(Bloomberg) -- President Christine Lagarde had barely begun unveiling the European Central Bank’s new monetary policy strategy this month when she signaled that the Germans were on board.
By quickly highlighting officials’ unanimous backing, she revealed the support of Bundesbank chief Jens Weidmann -- validation that also underscored how the hawkish and conservative institution he leads is committed to exerting influence through engagement rather than confrontation, and is quietly satisfied with the results.
Compare that to the history of Bundesbankers’ temper tantrums against ECB policies over the years, featuring bitter resignations and disagreements fought out in court, capped by outcomes that often defied their wishes anyway. If anything, the review’s outcome emphasizes a very different rapport than used to be the case.
“There’s a certain pacification in the relationship, a better cooperation, and an acknowledgment that you have to get along,” said Guntram Wolff, director of the Bruegel think tank in Brussels. “There’s a fine line between being hawkish, which is a justified position, and being perceived as anti-euro.”
Lagarde’s accession to the ECB presidency and a different style to her predecessor, Mario Draghi, were important in resetting the Bundesbank relationship. And with elections in September in Germany, Europe’s biggest economy, she recognizes the need to sustain its support for the euro amid skepticism about policies such as negative interest rates.

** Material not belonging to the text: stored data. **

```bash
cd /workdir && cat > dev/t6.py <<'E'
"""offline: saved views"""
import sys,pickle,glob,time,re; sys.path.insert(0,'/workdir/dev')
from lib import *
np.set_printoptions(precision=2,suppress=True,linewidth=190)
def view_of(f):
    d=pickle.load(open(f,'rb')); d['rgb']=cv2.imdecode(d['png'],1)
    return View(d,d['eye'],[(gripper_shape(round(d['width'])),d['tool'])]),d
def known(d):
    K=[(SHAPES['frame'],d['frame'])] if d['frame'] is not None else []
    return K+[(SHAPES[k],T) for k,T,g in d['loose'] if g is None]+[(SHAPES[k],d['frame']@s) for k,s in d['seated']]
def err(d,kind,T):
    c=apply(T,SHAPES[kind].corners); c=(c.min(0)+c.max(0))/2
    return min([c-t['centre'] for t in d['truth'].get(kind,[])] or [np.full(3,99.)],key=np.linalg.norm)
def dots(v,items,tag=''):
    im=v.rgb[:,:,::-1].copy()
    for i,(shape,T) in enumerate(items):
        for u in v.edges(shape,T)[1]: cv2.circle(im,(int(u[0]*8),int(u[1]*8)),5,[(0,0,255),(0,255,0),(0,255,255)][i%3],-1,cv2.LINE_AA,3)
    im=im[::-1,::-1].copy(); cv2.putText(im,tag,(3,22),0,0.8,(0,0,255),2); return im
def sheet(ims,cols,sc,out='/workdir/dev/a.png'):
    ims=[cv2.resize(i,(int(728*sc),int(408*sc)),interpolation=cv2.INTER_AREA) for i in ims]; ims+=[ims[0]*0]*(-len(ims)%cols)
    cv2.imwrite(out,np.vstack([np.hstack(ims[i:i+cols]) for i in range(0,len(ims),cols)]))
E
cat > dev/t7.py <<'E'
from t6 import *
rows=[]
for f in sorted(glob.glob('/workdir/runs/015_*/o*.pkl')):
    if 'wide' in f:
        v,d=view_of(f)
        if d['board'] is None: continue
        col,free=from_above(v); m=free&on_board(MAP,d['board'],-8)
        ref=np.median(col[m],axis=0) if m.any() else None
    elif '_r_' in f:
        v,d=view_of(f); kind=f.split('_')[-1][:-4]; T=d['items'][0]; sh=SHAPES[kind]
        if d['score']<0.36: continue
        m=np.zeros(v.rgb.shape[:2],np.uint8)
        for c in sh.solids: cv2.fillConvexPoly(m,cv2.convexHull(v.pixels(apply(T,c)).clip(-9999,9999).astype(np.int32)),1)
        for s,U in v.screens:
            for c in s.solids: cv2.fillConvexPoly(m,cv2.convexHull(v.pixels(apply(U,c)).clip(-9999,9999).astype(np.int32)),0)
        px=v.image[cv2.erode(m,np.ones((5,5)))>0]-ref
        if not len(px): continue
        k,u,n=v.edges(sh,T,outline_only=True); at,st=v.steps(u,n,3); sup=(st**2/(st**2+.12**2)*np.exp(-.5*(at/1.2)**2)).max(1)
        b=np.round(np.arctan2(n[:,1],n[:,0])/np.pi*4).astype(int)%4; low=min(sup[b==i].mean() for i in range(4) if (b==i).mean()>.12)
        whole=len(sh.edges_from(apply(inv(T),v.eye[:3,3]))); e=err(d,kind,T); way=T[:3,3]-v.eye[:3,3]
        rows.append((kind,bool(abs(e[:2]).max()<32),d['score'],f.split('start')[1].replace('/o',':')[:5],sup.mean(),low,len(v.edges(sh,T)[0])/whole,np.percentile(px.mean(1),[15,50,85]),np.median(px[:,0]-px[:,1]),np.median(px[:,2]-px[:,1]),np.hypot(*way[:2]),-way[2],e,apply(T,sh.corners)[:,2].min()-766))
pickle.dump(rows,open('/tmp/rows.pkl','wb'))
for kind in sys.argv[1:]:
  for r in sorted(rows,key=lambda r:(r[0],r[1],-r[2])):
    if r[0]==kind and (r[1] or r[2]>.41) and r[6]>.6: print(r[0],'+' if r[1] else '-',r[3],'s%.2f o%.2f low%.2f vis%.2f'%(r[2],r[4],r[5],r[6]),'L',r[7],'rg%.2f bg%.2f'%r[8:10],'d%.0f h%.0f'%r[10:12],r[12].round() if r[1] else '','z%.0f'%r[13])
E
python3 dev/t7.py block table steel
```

An initial trial of the new monetary strategy, and the consensus underpinning it, will take place this week, as the Governing Council meets for a decision on Thursday that will result in revamped guidance on its future policy.
New Strategy
The approach Lagarde unveiled on July 8 included a new higher inflation target of 2% and discretion for officials in bolstering growth. That outcome reflected a compromise Weidmann was closely involved in wording as concrete drafts for the revamp circulated after a retreat of policy makers northeast of Frankfurt.
The language acknowledges an overshoot of the goal can happen when interest rates are very low, but stops short of making it an actual aim. By contrast, the Federal Reserve’s strategy unveiled last year does that by adopting average inflation targeting.
“We are not striving for either lower or higher rates,” Weidmann said after Lagarde’s announcement. “That was important to me.”
The Bundesbank also steered climate-change policy toward managing balance-sheet risks, instead of more radical options that its officials felt were better handled by governments.
The result is a monetary strategy that observers see tilted in a more dovish direction but that still accommodates the sensitivities of an institution with a special role in Europe’s monetary union, with its tight-money regime providing the blueprint for the ECB at its foundation in 1998.
“I’m glad to see that the ECB withstood the temptation to throw its entire strategy overboard,” Otmar Issing, the former Bundesbanker who served as the ECB’s first chief economist and who helped design its original policy framework, said in an interview. “Changing the inflation goal to a straight 2% was the right choice and long overdue. Highlighting the medium-term focus is important.”
By contrast, Juergen Stark, the former Bundesbank vice president who succeeded Issing in 2006, is more critical.
“I have considerable doubts that the new price-stability goal will create more clarity if the central bank insists on greater flexibility,” he said. “Clarity and flexibility are at odds with each other, and in the worst case it hurts credibility.”
Such sentiments provide not only a glimpse of the Bundesbank’s misgivings over the years, but also hint at the difficulties Lagarde might have faced if the Germans hadn’t played ball.
Notable instances of past acrimony include arguments over the ECB’s first sovereign bond-buying program preceding the 2011 resignations of both Axel Weber, Weidmann’s predecessor as Bundesbank chief, and of Stark too.
Weidmann himself said that quitting “wouldn’t be my style,” but he instead became a thorn in the side of Draghi, who accused the German of saying “no to everything.”
The Bundesbanker even testified in court against his colleague’s famous “whatever it takes” policy to stem the region’s sovereign debt crisis, and also claimed that his own central bank isn’t just one of many in the euro zone -- but the “largest and most important” of them.
Such confrontations fed a stereotype of the Bundesbank as an orthodox behemoth that overlooked moments of pragmatism. Its officials often took a flexible approach to managing money supply and inflation for example, and dabbled in quantitative easing in the 1970s. Even after Weidmann opposed Draghi’s use of the policy in 2015, he engaged in dialog over its execution.
Lagarde knows that consensus over strategy doesn’t guarantee support on its implementation. She told the Financial Times last week that she’s under no illusion that decisions will be unanimous.
It also remains to be seen if the Bundesbank’s pragmatism ultimately reflects a moderation in its hawkishness, or simply a more diplomatic demeanor.
“As long as the ECB continues to expect too-low inflation, the new strategy would require it -- strictly speaking -- to loosen its policy,” said Christian Odendahl, chief economist at the Centre for European Reform in Berlin. “The true test of the negotiated consensus is still ahead.”